Chambre sociale, 6 avril 2023 — 21/00461
Texte intégral
DLP/CH
S.A. VESUVIUS FRANCE prise en la personne de son représentant légal en exercice domicilié en cette qualité au siège
C/
[W] [N]
PÔLE EMPLOI BOURGOGNE FRANCHE COMTÉ pris en la personne de ses représentants légaux en exercice domiciliés en cette qualité au siège social
Expédition revêtue de la formule exécutoire délivrée
le :
à :
RÉPUBLIQUE FRANÇAISE - AU NOM DU PEUPLE FRANÇAIS
COUR D'APPEL DE DIJON
CHAMBRE SOCIALE
ARRÊT DU 06 AVRIL 2023
MINUTE N°
N° RG 21/00461 - N° Portalis DBVF-V-B7F-FXHM
Décision déférée à la Cour : Jugement Au fond, origine Conseil de Prud'hommes - Formation paritaire de DIJON, section Encadrement, décision attaquée en date du 31 Mai 2021, enregistrée sous le n° F19/00736
APPELANTE :
S.A. VESUVIUS FRANCE prise en la personne de son représentant légal en exercice domicilié en cette qualité au siège
[Adresse 3]
[Localité 6]
représentée par Me Florent SOULARD de la SCP SOULARD-RAIMBAULT, avocat au barreau de DIJON, et Me Julie LAMADON de la SELAS NORMA AVOCATS, avocat au barreau de PARIS
INTIMÉS :
[W] [N]
[Adresse 2]
[Localité 1]
représenté par Me Cédric MENDEL de la SCP MENDEL - VOGUE ET ASSOCIES, avocat au barreau de DIJON
PÔLE EMPLOI BOURGOGNE FRANCHE COMTÉ pris en la personne de ses représentants légaux en exercice domiciliés en cette qualité au siège social
[Adresse 5]
[Adresse 5]
[Adresse 5]
[Localité 4]
représenté par Me Anne GESLAIN de la SELARL DU PARC - CABINET D'AVOCATS, avocat au barreau de DIJON substituée par Me Pauline CORDIN, avocat au barreau de DIJON
COMPOSITION DE LA COUR :
En application des dispositions de l'article 945-1 du code de procédure civile, l'affaire a été débattue le 02 Mars 2023 en audience publique, les parties ne s'y étant pas opposées, devant Delphine LAVERGNE-PILLOT, Conseiller chargé d'instruire l'affaire. Ce magistrat a rendu compte des plaidoiries lors du délibéré, la Cour étant alors composée de :
Olivier MANSION, Président de chambre,
Delphine LAVERGNE-PILLOT, Conseiller,
Rodolphe UGUEN-LAITHIER, Conseiller,
GREFFIER LORS DES DÉBATS : Frédérique FLORENTIN,
ARRÊT : rendu contradictoirement,
PRONONCÉ par mise à disposition au greffe de la Cour, les parties en ayant été préalablement avisées dans les conditions prévues au deuxième alinéa de l'article 450 du code de procédure civile,
SIGNÉ par Olivier MANSION, Président de chambre, et par Frédérique FLORENTIN, Greffier, à qui la minute de la décision a été remise par le magistrat signataire.

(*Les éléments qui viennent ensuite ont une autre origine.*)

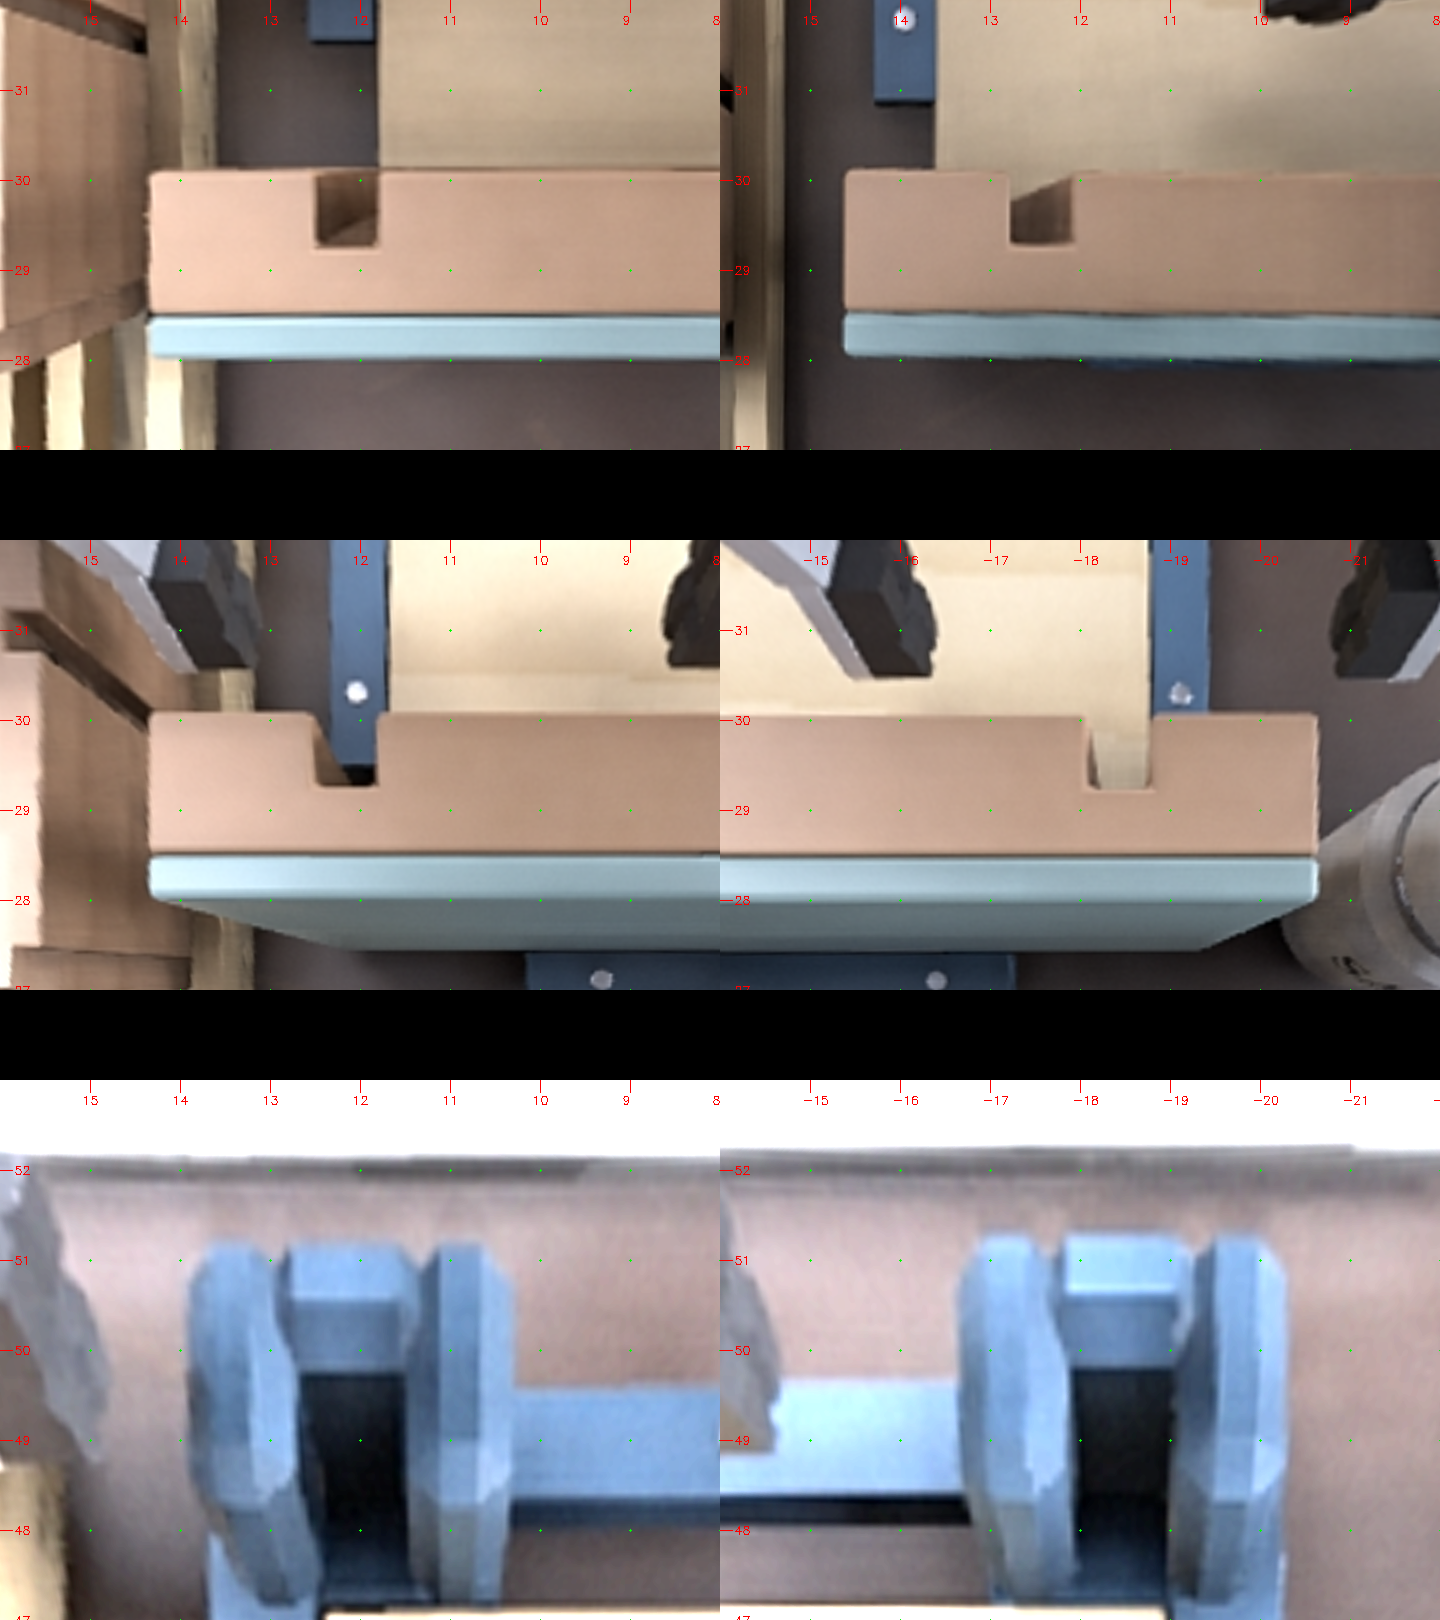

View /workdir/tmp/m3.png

FAITS CONSTANTS, PROCÉDURE ET PRÉTENTIONS
M. [N] a été engagé par la SA Vesuvius France le 30 mars 1992 en qualité d'ingénieur technico-commercial. Il a occupé, en dernier lieu, les fonctions de responsable commercial creusets solaires.
La société Vesuvius France assure la fabrication de produits réfractaires, destinés à la coulée de métaux ferreux et non-ferreux. Elle appartient au groupe Vesuvius qui développe son activité dans trois divisions indépendantes, à savoir :
- flow control,
- advanced refractories,
- foundry-fused silica.
Cette dernière division a pour activité la fabrication et la commercialisation de produits en silice vitreuse, à destination notamment des industries du verre et de la métallurgie. Elle développe également une activité photovoltaïque par la fabrication de creusets solaires, ce secteur ne comptant à l'époque que deux salariés, dont M. [N].
La division fused-silica est représentée en France par la SA Vesuvius France, détenue à 100% par le groupe Vesuvius, de droit britannique.
Par courrier du 8 mars 2019, la société Vesuvius France a convoqué M. [N] à un entretien préalable à un éventuel licenciement, fixé au 20 mars 2019, puis lui a notifié son licenciement pour motif économique par courrier recommandé du 11 avril 2019.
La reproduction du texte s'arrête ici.